Bisanzio fu sottoposta a numerosi assedi. Il primo, riferisce Esichio, fu quello di Odrise, re degli Sciti respinto con il lancio di rettili sull’esercito degli assalitori (dopodiché i Bizantini non fecero mai male ai serpenti come ricompensa per il «servigio reso»). Il più storicamente documentato fu quello di Filippo II di Macedonia (338 a.C.) di cui si parla ampiamente nel saggio di Luisa Prandi Taverne e bevitori di Bisanzio greca: a proposito delle vicende di Leone (pubblicato dalle Edizioni universitarie di Trieste). Il Leone di cui al titolo di questo studio sarebbe stato un oratore di Bisanzio che, da un’improvvisata discussione con il sovrano macedone, ne intuì le intenzioni aggressive e poté aiutare la sua città a resistergli. Il figlio di Filippo, Alessandro Magno, avrebbe poi collocato trombe alimentate dal vento per spaventare i «popoli impuri» di Gog e Magog (i Tatari) e tenerli lontani dalla città.
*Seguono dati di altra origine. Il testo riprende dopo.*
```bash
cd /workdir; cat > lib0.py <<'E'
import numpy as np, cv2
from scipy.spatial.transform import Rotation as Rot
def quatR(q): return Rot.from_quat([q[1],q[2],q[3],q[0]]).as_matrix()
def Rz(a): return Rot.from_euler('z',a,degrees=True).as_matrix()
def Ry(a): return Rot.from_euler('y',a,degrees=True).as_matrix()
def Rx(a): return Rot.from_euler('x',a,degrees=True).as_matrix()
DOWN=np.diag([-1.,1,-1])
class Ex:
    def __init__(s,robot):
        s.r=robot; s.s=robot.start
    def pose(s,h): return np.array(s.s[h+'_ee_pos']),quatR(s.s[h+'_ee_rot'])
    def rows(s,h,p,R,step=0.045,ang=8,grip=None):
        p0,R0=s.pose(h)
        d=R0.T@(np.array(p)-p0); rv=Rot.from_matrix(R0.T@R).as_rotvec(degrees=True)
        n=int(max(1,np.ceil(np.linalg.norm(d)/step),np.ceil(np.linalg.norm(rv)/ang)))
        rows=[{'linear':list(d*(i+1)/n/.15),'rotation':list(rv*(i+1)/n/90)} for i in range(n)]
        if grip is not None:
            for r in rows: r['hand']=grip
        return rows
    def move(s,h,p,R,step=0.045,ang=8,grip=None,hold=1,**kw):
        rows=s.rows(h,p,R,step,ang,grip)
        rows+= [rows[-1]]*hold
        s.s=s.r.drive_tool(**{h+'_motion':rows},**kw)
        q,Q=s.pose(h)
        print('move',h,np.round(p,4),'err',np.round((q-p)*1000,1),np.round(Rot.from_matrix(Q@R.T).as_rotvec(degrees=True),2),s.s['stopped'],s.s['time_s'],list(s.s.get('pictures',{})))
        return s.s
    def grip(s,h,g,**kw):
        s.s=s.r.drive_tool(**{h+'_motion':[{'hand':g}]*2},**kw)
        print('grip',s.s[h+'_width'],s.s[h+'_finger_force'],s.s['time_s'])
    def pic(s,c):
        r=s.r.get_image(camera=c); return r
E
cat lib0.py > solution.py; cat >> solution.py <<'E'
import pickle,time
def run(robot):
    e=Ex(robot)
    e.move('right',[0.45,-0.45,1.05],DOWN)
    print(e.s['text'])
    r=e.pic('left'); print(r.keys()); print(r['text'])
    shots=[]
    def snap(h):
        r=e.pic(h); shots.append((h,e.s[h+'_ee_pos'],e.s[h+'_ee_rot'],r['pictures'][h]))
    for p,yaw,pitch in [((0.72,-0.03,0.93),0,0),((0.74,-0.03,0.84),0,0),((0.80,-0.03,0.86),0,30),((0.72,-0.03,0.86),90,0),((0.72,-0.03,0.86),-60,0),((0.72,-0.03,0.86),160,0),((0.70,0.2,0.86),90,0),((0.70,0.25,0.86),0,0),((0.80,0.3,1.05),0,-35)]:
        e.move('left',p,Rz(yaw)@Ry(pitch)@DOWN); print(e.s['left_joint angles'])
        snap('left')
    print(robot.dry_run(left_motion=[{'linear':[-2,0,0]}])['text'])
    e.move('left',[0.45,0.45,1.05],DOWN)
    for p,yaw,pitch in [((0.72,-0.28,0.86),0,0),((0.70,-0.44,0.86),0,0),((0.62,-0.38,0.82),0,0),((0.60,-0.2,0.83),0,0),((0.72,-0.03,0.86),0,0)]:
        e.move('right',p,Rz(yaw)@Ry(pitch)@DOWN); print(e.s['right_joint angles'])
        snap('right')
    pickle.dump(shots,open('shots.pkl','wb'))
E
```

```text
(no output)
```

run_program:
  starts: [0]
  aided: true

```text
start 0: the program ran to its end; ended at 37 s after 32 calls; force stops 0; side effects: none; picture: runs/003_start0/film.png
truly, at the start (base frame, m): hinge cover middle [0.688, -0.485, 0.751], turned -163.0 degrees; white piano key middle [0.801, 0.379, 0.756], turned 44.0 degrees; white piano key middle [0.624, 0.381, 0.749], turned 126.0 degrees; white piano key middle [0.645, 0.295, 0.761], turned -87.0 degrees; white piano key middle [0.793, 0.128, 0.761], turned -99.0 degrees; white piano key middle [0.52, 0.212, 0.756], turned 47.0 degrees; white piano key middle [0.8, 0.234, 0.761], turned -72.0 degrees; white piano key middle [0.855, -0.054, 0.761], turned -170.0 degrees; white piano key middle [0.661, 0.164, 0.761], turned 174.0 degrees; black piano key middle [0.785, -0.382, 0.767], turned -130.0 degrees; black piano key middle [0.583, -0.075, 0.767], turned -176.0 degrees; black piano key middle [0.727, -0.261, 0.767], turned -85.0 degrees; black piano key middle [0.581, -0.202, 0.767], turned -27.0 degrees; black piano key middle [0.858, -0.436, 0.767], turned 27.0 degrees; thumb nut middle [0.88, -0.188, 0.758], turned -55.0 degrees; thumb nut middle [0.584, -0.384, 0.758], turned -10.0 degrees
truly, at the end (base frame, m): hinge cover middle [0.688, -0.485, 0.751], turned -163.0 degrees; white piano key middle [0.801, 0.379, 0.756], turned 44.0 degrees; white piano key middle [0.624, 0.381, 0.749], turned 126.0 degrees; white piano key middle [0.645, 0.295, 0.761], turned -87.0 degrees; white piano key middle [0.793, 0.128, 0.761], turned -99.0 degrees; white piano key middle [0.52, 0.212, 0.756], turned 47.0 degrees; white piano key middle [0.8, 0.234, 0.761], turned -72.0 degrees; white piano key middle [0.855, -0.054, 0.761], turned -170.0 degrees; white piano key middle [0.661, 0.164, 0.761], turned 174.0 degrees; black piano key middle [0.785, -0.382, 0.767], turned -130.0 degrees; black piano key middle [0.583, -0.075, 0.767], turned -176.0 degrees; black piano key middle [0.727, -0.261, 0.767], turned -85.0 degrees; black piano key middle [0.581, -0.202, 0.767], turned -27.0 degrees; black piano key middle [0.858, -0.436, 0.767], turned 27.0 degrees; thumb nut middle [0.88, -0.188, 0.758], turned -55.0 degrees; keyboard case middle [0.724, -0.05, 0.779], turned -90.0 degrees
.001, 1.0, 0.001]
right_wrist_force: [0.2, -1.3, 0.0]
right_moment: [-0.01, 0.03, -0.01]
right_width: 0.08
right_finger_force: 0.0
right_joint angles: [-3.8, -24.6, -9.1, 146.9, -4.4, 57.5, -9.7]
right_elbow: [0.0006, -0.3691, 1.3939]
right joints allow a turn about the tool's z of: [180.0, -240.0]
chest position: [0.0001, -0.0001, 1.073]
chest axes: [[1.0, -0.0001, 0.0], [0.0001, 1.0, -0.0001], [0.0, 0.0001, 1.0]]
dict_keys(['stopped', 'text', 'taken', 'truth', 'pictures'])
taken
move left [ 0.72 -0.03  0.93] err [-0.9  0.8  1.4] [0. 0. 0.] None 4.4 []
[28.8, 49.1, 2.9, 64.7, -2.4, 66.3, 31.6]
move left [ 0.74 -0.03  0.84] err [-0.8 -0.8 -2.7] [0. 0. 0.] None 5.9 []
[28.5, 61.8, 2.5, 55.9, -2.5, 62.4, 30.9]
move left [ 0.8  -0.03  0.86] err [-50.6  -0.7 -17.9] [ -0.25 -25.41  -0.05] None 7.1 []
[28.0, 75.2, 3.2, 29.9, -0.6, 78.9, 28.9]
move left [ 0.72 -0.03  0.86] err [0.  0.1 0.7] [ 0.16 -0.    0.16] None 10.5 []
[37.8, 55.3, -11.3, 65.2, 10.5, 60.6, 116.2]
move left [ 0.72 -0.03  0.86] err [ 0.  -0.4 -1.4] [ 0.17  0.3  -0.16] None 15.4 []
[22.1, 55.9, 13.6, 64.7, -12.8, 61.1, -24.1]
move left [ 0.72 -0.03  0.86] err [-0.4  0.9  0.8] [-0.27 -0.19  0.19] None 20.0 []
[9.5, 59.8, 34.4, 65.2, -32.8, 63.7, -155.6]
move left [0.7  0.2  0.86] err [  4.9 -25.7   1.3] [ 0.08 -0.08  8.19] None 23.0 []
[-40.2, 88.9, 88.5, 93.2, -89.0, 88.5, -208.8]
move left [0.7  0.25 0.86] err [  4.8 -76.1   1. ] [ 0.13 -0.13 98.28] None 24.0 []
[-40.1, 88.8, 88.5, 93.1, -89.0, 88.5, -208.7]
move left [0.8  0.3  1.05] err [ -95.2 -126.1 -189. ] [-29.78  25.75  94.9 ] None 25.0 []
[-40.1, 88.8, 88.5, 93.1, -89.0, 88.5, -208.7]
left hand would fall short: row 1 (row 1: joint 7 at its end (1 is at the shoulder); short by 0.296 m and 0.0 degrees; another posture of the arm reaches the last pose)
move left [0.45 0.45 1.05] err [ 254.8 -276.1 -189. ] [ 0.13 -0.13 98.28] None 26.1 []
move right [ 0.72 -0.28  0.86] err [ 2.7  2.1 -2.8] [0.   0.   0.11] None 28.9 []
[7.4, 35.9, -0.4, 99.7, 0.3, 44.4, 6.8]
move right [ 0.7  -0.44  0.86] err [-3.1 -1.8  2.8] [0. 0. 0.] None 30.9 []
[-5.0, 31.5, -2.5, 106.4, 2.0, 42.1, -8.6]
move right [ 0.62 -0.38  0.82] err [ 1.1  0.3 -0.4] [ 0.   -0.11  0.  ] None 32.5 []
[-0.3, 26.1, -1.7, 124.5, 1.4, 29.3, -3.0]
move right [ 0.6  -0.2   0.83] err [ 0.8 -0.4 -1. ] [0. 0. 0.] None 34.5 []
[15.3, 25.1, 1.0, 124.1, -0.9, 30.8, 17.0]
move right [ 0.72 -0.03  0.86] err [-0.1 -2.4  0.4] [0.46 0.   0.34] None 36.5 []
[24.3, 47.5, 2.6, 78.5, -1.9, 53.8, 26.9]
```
L’ultimo assedio sarebbe stato quello di Settimio Severo (sul trono di Roma dal 193 al 211 d.C.). Ne parla Cassio Dione e, secondo Braccini, «il trauma della distruzione e della sanguinosa conquista della futura capitale dell’impero da parte di un imperatore romano rimase sempre vivo al punto che talora, in maniera fantasiosa, si cercò di negare» l’accaduto. Braccini da tutto ciò trae l’impressione «che le costruzioni di poeti, storici ed eruditi in merito al passato più remoto di Istanbul e, ancor prima, di Costantinopoli, siano simili alla nebbia che, nelle testimonianze di tanti viaggiatori, avvolgeva impenetrabile la città». Dal punto di vista dello storico tutto gli è parso come «un velo di affabulazioni, leggero, impalpabile, perennemente mutevole» che «sembra avviluppare gli edifici e il terreno». Qualche elemento naturale o architettonico «pare emergere, più o meno stabilmente, dalla coltre opaca»; ma a volte quello che sembrava concreto «non è che l’ennesimo miraggio». Molto meglio affrontare la «leggenda di Bisanzio» come «una costruzione culturale, spesso consapevole» che cerca di conciliare i racconti mitici «con le specificità in alcuni casi davvero notevoli, dell’antica colonia greca poi divenuta capitale mondiale». Che però conteneva tutta la sua grandezza quando era una colonia greca famosa per la promiscuità sessuale e i mercati maleodoranti.